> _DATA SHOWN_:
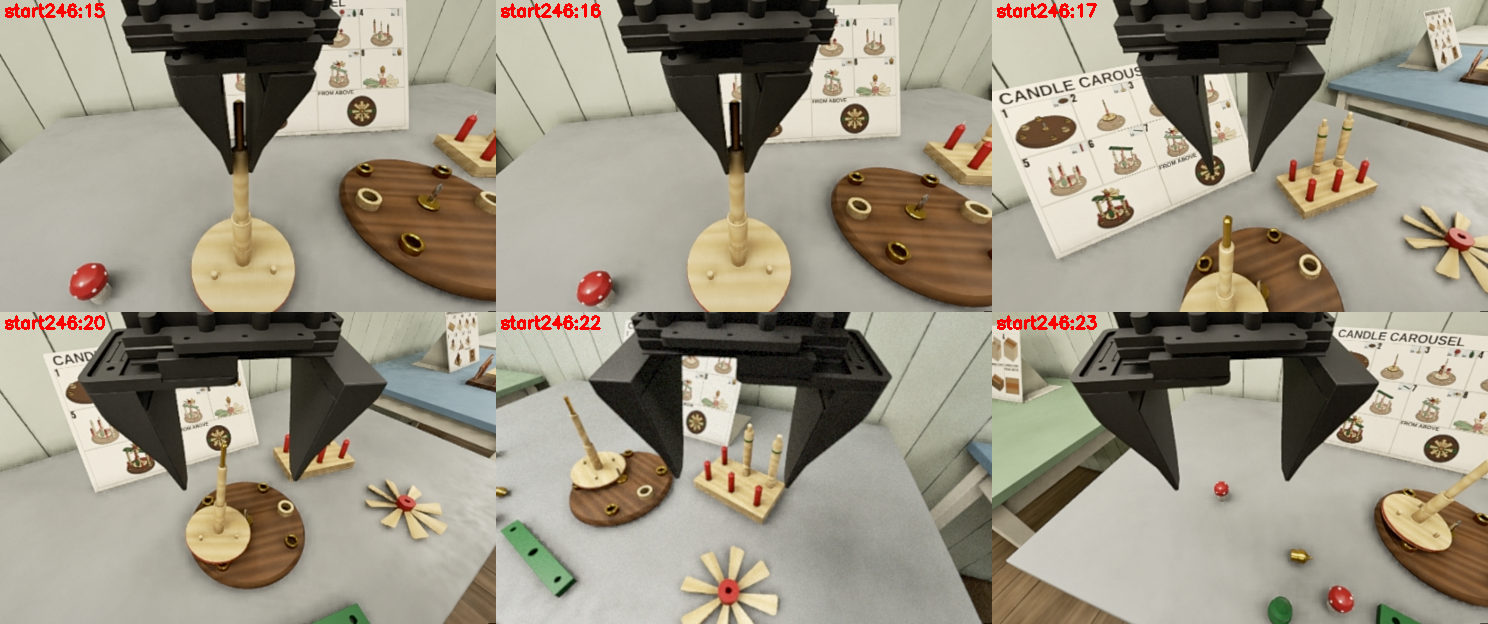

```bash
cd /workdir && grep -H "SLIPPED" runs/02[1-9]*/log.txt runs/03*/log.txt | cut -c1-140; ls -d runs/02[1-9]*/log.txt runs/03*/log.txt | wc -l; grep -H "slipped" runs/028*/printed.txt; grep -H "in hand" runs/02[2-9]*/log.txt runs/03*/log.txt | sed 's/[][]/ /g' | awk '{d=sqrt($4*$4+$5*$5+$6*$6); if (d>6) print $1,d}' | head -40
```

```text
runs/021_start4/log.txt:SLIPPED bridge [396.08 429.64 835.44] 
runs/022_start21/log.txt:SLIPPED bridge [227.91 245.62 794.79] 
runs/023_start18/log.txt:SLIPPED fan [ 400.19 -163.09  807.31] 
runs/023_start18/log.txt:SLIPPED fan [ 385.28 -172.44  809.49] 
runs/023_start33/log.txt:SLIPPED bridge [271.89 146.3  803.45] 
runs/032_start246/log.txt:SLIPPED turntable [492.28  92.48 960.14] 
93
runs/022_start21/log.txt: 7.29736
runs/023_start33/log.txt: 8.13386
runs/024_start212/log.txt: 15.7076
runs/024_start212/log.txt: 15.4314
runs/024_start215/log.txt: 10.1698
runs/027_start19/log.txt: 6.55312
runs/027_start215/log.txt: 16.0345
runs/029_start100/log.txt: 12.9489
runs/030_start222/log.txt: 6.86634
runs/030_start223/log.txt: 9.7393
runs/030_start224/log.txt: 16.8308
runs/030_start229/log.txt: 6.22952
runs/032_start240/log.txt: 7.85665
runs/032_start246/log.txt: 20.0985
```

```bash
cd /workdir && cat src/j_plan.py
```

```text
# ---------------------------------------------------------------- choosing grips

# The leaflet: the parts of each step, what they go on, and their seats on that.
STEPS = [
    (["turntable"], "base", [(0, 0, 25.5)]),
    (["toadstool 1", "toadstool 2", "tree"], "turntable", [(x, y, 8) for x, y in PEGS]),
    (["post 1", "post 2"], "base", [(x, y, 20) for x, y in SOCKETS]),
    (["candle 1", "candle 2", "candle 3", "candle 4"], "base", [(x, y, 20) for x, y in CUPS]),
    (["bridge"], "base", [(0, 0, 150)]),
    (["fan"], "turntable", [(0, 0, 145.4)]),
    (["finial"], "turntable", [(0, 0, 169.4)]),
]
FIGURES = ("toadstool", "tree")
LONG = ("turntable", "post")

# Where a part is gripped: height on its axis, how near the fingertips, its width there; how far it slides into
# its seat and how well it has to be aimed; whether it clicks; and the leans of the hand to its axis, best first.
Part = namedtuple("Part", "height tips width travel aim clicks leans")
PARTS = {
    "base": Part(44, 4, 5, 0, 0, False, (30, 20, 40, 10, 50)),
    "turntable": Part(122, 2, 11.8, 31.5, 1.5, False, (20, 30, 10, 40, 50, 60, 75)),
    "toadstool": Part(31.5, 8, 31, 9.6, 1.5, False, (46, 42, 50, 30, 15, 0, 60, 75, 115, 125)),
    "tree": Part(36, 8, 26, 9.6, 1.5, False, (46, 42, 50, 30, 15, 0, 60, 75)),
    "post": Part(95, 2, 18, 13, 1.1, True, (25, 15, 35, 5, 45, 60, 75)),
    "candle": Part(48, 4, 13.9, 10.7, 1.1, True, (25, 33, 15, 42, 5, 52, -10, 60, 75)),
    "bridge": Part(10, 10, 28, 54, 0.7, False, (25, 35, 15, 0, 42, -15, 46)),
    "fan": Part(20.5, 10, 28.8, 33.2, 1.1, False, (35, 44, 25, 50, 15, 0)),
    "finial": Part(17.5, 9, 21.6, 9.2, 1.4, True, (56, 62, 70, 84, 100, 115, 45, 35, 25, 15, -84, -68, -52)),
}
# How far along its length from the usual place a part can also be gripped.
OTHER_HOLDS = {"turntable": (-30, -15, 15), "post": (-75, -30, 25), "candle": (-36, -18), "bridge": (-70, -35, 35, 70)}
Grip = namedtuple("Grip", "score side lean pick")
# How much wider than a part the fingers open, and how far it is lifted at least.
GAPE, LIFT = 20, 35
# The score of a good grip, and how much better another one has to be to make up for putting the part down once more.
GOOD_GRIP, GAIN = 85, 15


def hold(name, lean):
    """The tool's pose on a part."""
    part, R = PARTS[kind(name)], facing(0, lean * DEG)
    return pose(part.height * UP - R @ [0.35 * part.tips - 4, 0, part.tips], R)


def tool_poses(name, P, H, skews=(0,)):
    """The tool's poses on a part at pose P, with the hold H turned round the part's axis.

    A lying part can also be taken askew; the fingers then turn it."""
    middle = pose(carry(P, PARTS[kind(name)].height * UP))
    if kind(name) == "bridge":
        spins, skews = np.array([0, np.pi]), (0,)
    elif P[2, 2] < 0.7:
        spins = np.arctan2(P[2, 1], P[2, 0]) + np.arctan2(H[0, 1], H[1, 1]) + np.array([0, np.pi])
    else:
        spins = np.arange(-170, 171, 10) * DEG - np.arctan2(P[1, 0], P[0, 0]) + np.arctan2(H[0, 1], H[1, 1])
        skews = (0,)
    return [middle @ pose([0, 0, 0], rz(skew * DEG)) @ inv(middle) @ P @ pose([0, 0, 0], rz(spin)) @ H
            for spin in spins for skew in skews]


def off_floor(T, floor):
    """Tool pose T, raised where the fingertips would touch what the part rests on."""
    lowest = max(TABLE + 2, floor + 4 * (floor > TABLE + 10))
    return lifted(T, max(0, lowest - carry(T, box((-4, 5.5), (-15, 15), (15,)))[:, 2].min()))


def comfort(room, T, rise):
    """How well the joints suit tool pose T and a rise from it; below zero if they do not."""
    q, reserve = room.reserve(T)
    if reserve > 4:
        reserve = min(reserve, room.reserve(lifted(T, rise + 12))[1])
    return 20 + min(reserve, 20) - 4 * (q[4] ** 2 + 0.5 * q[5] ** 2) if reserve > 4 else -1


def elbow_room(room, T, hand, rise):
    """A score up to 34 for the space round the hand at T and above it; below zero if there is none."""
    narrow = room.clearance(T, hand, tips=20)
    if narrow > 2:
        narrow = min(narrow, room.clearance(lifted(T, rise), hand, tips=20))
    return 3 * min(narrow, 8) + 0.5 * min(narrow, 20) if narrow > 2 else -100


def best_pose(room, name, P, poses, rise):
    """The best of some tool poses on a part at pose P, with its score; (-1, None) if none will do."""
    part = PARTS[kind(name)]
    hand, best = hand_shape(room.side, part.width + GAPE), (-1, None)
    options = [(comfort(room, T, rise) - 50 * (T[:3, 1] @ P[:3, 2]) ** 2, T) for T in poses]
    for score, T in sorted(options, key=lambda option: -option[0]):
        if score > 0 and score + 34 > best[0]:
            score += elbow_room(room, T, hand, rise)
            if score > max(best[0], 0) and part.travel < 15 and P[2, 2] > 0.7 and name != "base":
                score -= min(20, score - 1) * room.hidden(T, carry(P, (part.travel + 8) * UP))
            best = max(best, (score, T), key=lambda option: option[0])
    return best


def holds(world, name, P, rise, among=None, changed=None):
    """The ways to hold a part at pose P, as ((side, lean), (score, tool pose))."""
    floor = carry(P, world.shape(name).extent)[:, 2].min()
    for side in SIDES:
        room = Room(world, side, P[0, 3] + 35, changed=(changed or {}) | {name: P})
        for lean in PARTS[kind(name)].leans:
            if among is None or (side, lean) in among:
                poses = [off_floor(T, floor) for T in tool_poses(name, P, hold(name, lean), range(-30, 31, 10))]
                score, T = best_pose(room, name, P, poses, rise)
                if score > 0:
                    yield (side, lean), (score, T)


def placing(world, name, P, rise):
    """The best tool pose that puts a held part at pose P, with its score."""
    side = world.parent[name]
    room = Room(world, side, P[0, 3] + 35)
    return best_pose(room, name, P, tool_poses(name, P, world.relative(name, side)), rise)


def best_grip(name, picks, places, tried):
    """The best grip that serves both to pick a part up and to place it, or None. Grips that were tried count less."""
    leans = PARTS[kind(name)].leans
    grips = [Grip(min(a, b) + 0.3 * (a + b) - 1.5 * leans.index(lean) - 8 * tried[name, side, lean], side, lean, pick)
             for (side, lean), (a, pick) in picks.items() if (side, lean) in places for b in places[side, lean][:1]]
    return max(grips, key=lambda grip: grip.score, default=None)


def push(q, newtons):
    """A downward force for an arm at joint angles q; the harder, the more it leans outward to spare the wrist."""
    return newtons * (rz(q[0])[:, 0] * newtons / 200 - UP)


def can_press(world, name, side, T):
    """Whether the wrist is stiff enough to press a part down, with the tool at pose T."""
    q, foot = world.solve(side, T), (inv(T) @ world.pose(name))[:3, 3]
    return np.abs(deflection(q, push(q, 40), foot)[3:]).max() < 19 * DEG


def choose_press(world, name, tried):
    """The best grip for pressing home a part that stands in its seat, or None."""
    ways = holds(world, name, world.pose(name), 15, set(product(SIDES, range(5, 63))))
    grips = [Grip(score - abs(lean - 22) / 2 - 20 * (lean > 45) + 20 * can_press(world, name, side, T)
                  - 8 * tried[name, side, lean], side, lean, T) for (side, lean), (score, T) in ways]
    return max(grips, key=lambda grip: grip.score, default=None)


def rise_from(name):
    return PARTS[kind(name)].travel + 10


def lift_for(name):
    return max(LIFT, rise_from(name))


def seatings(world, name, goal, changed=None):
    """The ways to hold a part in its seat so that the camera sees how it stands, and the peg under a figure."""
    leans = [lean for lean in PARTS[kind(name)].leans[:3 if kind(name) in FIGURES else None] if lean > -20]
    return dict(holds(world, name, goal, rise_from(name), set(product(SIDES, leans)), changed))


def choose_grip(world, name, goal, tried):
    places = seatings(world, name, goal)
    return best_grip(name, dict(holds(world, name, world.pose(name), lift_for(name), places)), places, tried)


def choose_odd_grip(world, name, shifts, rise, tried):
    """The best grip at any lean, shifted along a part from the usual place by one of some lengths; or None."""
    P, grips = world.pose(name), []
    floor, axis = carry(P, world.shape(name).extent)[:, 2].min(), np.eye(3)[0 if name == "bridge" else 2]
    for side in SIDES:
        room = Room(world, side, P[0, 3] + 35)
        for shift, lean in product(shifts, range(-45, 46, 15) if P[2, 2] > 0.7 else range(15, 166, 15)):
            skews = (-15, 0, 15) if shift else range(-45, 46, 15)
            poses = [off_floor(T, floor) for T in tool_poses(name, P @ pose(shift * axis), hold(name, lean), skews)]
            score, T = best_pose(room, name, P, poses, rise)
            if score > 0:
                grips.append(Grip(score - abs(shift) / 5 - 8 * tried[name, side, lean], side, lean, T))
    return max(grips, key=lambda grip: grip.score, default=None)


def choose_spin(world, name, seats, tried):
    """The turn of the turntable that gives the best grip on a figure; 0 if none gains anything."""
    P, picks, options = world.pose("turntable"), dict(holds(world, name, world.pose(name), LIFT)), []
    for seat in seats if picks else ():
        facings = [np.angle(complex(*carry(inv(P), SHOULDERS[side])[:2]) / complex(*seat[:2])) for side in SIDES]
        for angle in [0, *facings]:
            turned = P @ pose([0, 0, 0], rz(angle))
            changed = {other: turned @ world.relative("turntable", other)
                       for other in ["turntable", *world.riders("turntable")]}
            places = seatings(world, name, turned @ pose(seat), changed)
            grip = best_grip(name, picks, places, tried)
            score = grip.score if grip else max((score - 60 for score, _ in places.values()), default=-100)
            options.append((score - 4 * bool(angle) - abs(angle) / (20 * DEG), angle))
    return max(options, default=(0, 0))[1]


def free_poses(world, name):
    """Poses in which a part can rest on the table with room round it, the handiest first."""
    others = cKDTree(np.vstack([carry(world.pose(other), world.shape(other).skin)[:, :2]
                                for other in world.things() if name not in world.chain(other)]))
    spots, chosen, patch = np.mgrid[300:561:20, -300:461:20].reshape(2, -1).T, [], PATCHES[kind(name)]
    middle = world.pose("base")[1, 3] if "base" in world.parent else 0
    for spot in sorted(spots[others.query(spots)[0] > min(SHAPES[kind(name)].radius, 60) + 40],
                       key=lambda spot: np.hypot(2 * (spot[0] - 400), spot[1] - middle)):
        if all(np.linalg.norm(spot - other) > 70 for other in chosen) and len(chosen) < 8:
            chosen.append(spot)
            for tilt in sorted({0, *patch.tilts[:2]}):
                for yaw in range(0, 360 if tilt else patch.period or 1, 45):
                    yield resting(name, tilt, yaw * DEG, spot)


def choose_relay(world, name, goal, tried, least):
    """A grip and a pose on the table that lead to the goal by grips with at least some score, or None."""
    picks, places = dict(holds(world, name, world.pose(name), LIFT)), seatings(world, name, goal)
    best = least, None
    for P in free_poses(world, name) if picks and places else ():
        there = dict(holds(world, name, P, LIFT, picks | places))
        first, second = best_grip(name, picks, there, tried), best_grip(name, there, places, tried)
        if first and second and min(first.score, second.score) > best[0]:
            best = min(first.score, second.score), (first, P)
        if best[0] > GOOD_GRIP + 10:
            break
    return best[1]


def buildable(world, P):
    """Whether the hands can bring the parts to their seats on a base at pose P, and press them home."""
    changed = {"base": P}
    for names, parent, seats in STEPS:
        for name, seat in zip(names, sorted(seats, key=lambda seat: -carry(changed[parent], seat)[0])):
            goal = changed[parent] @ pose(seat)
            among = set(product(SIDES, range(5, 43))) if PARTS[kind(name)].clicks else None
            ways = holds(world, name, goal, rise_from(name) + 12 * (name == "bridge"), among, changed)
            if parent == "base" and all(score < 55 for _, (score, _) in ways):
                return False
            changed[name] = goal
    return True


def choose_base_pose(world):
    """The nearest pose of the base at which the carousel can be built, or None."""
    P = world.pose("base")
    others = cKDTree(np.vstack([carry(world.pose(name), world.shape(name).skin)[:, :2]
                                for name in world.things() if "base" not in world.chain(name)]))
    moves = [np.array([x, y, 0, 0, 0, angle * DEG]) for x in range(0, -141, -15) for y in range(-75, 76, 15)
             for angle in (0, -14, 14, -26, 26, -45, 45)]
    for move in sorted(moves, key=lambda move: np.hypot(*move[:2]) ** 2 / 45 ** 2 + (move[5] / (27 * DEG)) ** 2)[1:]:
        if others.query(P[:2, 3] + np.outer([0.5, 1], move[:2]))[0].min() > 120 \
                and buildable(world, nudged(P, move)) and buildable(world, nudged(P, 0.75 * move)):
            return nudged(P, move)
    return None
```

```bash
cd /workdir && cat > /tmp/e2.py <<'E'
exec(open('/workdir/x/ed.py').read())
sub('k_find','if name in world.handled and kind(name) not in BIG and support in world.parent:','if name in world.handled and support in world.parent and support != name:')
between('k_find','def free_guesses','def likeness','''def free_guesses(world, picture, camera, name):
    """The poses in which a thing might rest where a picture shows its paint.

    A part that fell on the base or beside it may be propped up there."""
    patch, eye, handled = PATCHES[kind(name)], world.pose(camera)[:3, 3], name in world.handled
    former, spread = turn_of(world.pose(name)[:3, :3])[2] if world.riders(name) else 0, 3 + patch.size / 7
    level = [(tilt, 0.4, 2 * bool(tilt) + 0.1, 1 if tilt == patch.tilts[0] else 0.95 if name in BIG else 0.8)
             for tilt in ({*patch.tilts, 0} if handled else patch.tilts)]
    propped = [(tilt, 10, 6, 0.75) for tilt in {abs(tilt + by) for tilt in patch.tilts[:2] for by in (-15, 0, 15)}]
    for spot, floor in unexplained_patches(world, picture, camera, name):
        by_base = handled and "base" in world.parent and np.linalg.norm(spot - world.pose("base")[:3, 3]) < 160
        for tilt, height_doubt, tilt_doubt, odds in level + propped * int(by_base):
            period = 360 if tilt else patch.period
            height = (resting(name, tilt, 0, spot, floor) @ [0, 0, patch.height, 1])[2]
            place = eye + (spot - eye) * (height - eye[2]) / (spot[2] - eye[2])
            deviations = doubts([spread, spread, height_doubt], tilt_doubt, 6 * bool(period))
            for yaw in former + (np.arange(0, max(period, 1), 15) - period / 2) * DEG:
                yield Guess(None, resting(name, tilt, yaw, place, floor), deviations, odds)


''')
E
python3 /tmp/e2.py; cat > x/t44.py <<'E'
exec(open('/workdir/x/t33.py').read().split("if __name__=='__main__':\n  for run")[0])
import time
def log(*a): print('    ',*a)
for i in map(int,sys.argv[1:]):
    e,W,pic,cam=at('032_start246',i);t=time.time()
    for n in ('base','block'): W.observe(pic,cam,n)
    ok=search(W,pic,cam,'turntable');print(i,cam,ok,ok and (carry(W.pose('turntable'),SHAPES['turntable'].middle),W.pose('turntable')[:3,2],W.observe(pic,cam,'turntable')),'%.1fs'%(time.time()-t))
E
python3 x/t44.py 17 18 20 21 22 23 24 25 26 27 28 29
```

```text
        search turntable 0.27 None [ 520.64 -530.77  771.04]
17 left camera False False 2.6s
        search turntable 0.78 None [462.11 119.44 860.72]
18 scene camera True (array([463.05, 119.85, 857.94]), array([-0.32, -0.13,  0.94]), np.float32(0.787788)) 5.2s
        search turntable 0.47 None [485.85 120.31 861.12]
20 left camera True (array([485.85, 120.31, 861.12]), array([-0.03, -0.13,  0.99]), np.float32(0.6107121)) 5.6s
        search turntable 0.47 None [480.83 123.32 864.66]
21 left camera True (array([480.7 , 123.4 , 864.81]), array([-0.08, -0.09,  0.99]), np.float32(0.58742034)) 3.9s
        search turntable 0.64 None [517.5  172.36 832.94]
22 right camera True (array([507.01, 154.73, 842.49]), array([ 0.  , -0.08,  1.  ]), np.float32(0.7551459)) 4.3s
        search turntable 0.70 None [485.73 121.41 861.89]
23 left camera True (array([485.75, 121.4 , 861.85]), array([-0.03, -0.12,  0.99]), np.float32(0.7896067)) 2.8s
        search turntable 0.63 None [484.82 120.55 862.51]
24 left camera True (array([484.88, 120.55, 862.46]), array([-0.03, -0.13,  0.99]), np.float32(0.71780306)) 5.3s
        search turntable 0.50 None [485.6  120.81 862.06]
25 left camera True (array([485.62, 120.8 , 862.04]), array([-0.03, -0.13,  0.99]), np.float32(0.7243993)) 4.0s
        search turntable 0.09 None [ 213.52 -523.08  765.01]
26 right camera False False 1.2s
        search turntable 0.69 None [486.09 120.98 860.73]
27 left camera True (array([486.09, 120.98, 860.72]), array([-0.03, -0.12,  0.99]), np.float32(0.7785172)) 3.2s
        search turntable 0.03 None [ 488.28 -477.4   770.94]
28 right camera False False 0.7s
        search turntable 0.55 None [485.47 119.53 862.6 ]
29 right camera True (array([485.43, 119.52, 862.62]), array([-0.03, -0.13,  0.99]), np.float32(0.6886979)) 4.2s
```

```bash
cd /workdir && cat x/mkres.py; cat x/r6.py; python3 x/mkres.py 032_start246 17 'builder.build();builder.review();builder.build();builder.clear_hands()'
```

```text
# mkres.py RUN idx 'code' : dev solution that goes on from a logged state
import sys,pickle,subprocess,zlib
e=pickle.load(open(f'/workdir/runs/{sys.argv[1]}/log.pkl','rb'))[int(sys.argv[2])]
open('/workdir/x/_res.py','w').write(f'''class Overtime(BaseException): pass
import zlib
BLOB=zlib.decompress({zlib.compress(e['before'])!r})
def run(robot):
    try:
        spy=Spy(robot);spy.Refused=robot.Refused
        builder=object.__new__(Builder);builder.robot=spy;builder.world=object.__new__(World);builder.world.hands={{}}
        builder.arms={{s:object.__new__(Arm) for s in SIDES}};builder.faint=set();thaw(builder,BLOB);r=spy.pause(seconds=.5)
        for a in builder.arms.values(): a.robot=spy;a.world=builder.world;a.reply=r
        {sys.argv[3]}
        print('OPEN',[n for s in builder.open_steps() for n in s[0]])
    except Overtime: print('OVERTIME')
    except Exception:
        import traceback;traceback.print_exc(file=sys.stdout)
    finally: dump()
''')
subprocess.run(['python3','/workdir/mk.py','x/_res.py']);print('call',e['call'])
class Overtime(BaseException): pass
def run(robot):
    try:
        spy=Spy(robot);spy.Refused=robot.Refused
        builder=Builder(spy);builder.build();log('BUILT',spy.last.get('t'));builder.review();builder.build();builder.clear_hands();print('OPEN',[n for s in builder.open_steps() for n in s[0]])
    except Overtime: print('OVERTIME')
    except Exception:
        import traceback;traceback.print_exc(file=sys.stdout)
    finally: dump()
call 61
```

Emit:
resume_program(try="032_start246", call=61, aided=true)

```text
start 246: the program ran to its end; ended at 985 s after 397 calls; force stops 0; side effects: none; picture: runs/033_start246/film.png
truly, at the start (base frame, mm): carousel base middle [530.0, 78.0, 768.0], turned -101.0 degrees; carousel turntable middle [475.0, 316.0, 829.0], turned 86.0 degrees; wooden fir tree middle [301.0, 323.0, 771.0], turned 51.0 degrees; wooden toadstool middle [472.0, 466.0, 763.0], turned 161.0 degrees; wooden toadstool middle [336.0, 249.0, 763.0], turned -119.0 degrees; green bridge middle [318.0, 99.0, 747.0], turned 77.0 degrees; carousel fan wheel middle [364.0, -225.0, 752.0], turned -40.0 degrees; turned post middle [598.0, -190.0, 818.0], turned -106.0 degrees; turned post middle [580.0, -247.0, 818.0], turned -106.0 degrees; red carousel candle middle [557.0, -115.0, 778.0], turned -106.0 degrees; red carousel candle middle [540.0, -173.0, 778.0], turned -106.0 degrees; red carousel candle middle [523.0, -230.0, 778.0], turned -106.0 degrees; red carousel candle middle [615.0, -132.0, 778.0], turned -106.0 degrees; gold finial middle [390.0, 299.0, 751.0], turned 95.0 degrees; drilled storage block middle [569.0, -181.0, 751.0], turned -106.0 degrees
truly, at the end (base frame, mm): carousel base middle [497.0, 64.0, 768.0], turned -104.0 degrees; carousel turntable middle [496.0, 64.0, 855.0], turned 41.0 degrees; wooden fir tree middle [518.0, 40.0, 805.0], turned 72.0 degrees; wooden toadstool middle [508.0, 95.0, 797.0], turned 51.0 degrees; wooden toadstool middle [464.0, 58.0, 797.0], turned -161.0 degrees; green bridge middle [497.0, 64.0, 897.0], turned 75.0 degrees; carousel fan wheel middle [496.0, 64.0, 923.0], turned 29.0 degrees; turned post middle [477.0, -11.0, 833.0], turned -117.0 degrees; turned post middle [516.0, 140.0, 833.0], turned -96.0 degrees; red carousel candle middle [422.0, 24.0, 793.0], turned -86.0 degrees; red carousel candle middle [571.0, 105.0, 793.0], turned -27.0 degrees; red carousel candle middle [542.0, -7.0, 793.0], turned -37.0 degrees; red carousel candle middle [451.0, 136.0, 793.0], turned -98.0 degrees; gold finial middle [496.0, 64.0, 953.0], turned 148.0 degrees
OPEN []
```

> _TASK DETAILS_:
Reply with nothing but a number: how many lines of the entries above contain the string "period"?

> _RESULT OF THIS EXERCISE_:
4